As coronavirus epidemic intensifies, Chabad China displays solidarity

Sanitary masks have become almost impossible to find in China today, but a shipment of several hundred masks and virus protection kits arrived from Magen David Adom in Israel.

Chabad emissaries distributing masks in front of the monument remembering Jewish refugees who found shelter in Shanghai in the area known as the Hongkou ghetto (photo credit: COURTESY OF CHABAD SHANGHAI)
Chabad emissaries distributing masks in front of the monument remembering Jewish refugees who found shelter in Shanghai in the area known as the Hongkou ghetto
(photo credit: COURTESY OF CHABAD SHANGHAI)
As the as 2019-nCoV coronavirus epidemic has deepened, spreading from Hubei to all 31 of China’s provinces, emissaries of the Chabad-Lubavitch hassidic movement have been handing out thousands of sanitary masks in an expression of solidarity and gratitude with the Chinese people who offered some 30,000 stateless Jewish refugees fleeing Nazism eight decades ago a haven in Shanghai’s Hongkou district, Rabbi Mordechai Avtzon, the Hong Kong-based chief emissary to China, told The Jerusalem Post via Skype on Monday.
Sanitary masks have become almost impossible to find in China today, but as Avtzon was speaking to the Post, a shipment of several hundred masks and virus protection kits arrived from Magen David Adom in Israel, he said.
“Just as they arrived, a woman from the community called us to ask if we could help her find them for her family,” Avtzon said, adding that now the challenge is how to deliver the prophylactic medical supplies to the Chabad centers across China, “where they need them desperately. We are in touch with a few companies to ship the masks, but there is a serious risk that they will just be stuck in storage, and in this case I would just keep them here in Hong Kong. Even hospitals are looking for them,” he noted.
Living in the former British colony that became a Special Administrative Region of the People’s Republic in 1997, the rabbi was the first Chabad emissary dispatched to China more than 30 years ago.
Avtzon remembers the international outbreak of Severe Acute Respiratory Syndrome (SARS) in 2003, a related coronavirus strand that infected 5,327 people in mainland China, and caused 349 deaths. There were 8,098 confirmed cases of SARS worldwide from November 2002 to July 2003, with 774 deaths globally.
SARS had a mortality rate of 9.6%, and was more deadly than the current 2019-nCoV coronavirus, which as of Monday has infected more than 17,459 people and killed at least 361, all but one in China.
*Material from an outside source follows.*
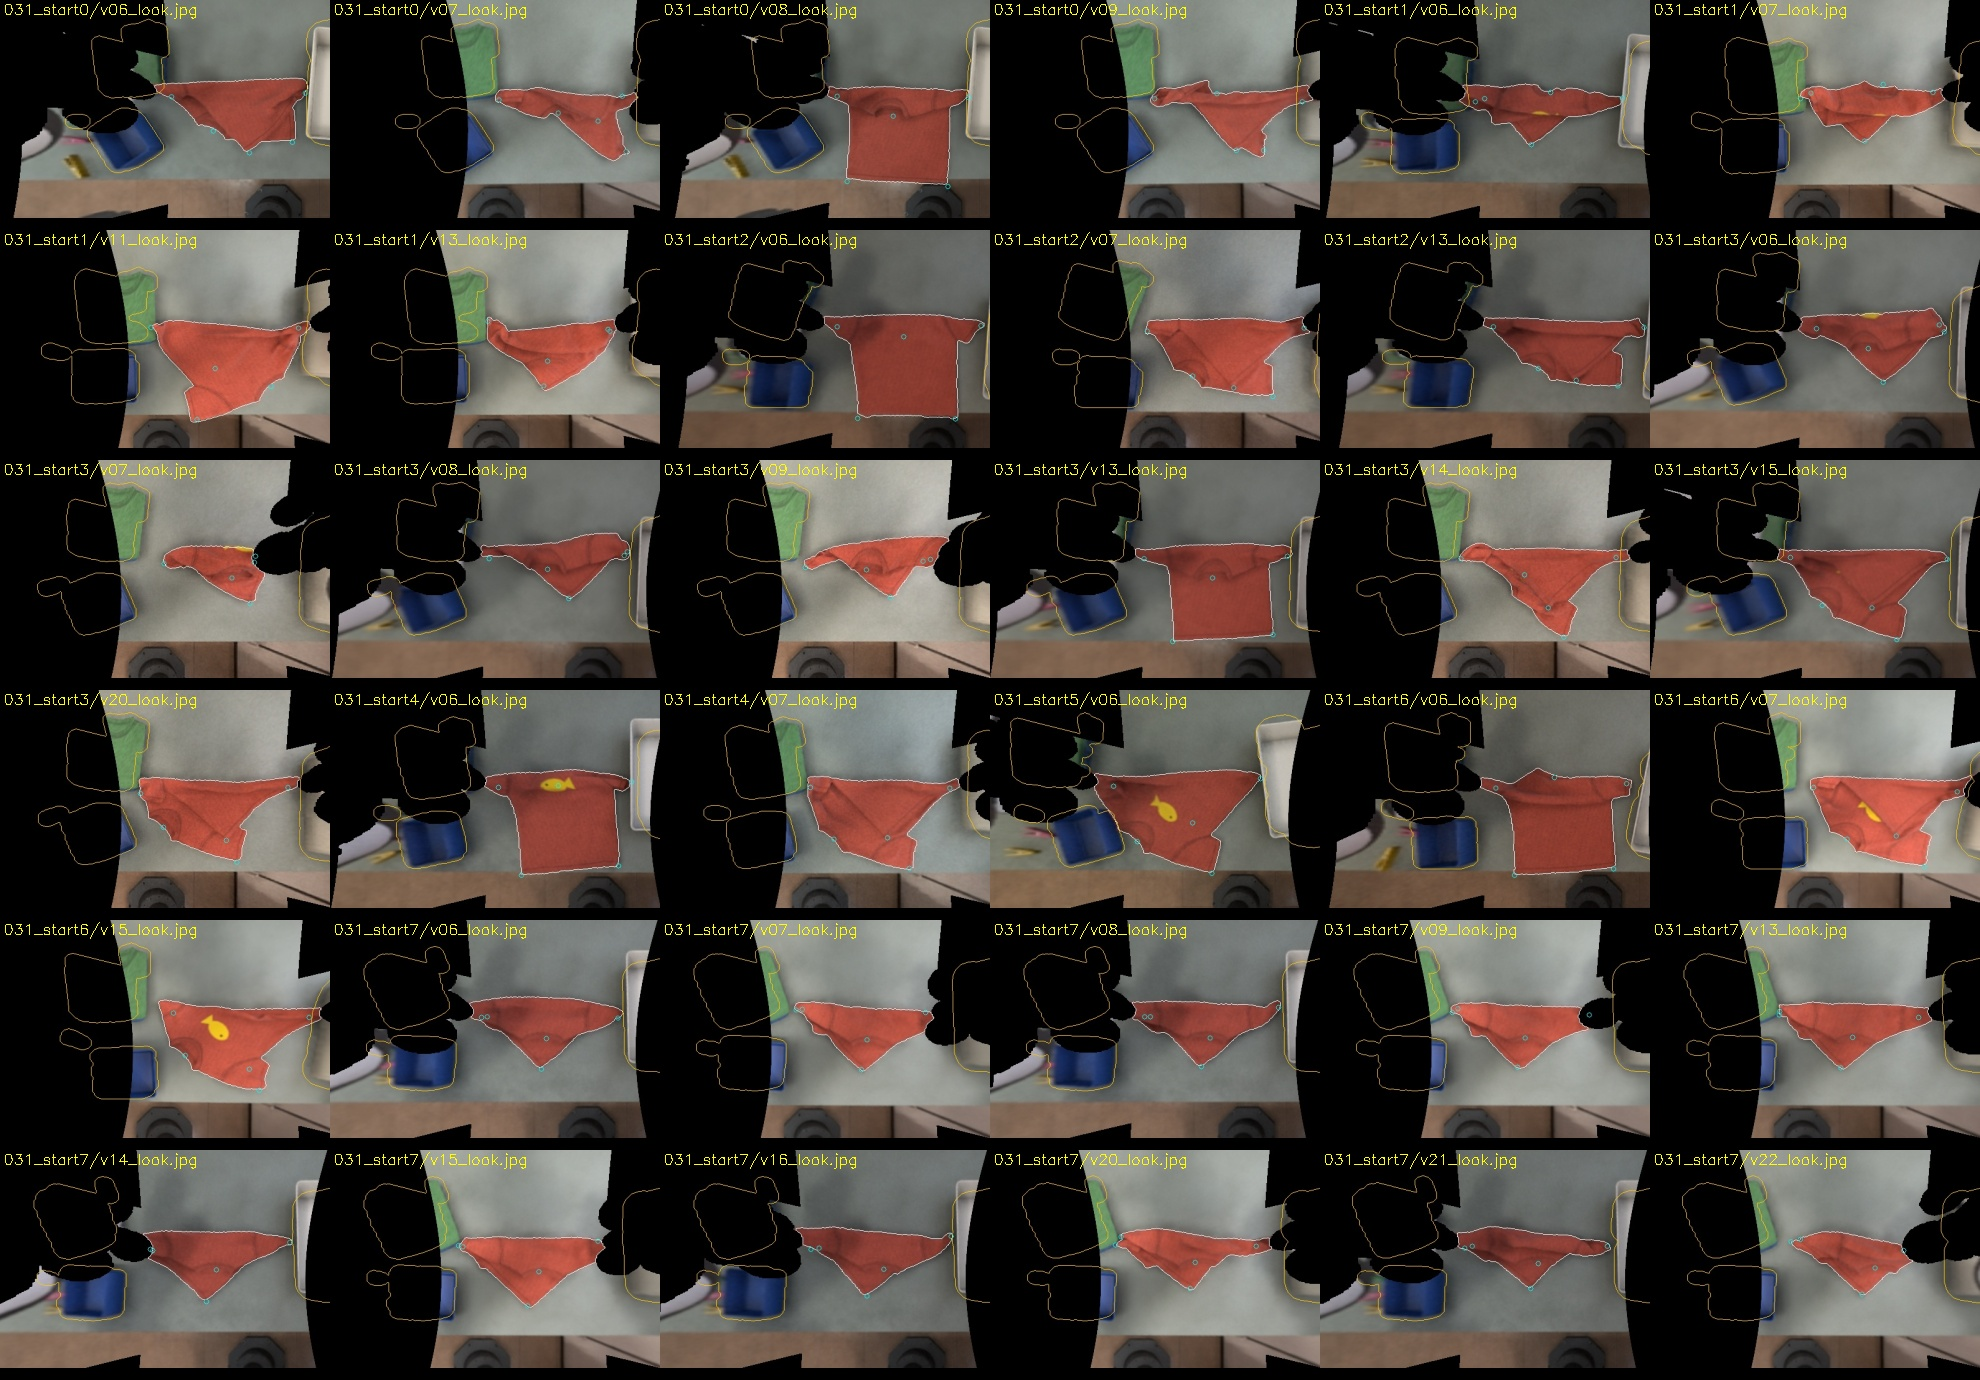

“People in 2003 got sick quickly and developed very severe symptoms pretty fast. The current pattern seems less worrisome but at the same time experts do not seem to understand how the virus is behaving,” he said.
Avtzon added that social media has compounded the fear of the current crisis.
“Now everyone can spread news and panic with their phones, and very often it is not even so easy to distinguish between real news and fake news,” he noted.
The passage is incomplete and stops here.